Distance: 8 miles

Difficulty of the terrain: medium

Get the route: via Ordnance Survey Maps

Walk between the villages of Honeybourne and Ilmington on the north western most fringes of the Cotswolds National Landscape. The walk is mostly rural and passes through three counties, going up and over Ebrington Hill the highest peak in Warwickshire.

The Story

The Walk

Getting Back

Midland’s Postcode, Southern Feel

There is a little pocket of the Midlands counties of Warwickshire and Worcestershire that lies in the Cotswolds National Landscape.

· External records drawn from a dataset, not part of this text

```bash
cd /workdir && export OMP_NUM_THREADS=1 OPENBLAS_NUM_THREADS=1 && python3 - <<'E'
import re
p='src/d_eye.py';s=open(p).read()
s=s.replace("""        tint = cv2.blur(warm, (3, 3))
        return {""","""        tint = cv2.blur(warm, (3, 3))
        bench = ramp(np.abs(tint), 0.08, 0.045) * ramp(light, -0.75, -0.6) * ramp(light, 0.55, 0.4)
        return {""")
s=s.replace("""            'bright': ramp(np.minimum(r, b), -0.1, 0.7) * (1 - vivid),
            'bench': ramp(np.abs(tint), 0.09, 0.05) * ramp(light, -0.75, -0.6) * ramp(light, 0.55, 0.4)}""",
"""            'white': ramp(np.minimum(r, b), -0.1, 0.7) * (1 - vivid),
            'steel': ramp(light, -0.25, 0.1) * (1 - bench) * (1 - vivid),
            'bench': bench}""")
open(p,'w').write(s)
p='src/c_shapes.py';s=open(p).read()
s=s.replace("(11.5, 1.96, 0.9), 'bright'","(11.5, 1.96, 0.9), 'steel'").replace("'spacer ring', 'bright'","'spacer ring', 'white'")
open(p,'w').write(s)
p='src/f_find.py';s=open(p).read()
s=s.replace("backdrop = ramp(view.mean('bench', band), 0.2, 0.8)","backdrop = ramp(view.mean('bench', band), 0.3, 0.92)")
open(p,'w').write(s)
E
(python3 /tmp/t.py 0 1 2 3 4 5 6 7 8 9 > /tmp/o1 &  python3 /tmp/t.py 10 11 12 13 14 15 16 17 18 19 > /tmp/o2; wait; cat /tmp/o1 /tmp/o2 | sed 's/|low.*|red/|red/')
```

A pastoral limestone upland area with a deep purchase upon the English imagination (for better and for worse…) that in the 21st Century is generally considered to be an integral part of England’s southern regions.

Unsurprisingly, this border country where the Midlands merges with the South West is where the relatively gently hilly county of Warwickshire’s highest peak is located.

Ebrington Hill (261 metres above sea level) forms part of the cliff-like escarpment that marks the edge of the Cotswolds. The western slope of the hill is in Gloucestershire, placing it just outside the Midlands, however, the hill’s tallest point near a small radio transmission station is in Warwickshire.

Historically the summit of Ebrington Hill lay just in Gloucestershire, meaning that Warwickshire’s county top used to be a promontory just east of the highest point. However, recent finicking of the administrative boundary means that the very top of the hill 261 metres above sea level now lies in Warwickshire.

As county tops go, even in the Midlands, 261 metres above sea level is not especially high. It’s roughly in line with what’s usual for counties in the more southerly reaches of England.

However, given how much higher Ebrington Hill is relative to the flat lands of the Avon, Stour and Severn plains beneath it. This means that from the top of the hill there are majestic views out west towards the higher land of western Worcestershire and Herefordshire, north across the flatter ground of central Worcesterhsire and Warwickshire, and south and east into the heart of the Cotswolds National Landscape.

It is a deeply rural area, despite the development of numerous new housing estates on the edge of the villages fringing the Cotswolds. On the Gloucestershire side there are the Cotswolds gateway villages of Ebrington and Mickleton. While on the Warwickshire side there lies Ilmington, a Midlands village, the highest settlement in the county where it is situated, that forever feels like a small slice of the English south. Fittingly the village’s two pubs are divided between a Hook Norton brewery hostelry and one which mostly sells Purity beers.

The Walk

Get the route: via Ordnance Survey Maps

I create the Walk Midlands routes via Ordnance Survey Maps Explorer enabling me to take them on my phone. Subscribe yourself via the banner above.

Getting Back

Ilmington is not especially well served by buses (it has never had a railway station). But in March 2023 when I walked the route it was not terribly served either, at least on weekdays. The village is served by four or five buses a day between Stratford-upon-Avon and Morton-in-Marsh, both of which have railway stations: Stratford-upon-Avon north towards Birmingham and Banbury and Morton-in-Marsh towards Worcester and Hereford and Oxford and London. There are also two or three buses, the 75A between Banbury and Stratford-upon-Avon via Shipston-upon-Stour, run by Stagecoach which also serve the village. The other bus services are less frequent and run at a bad time of day for walkers, departing too early to be much use for getting back from the village.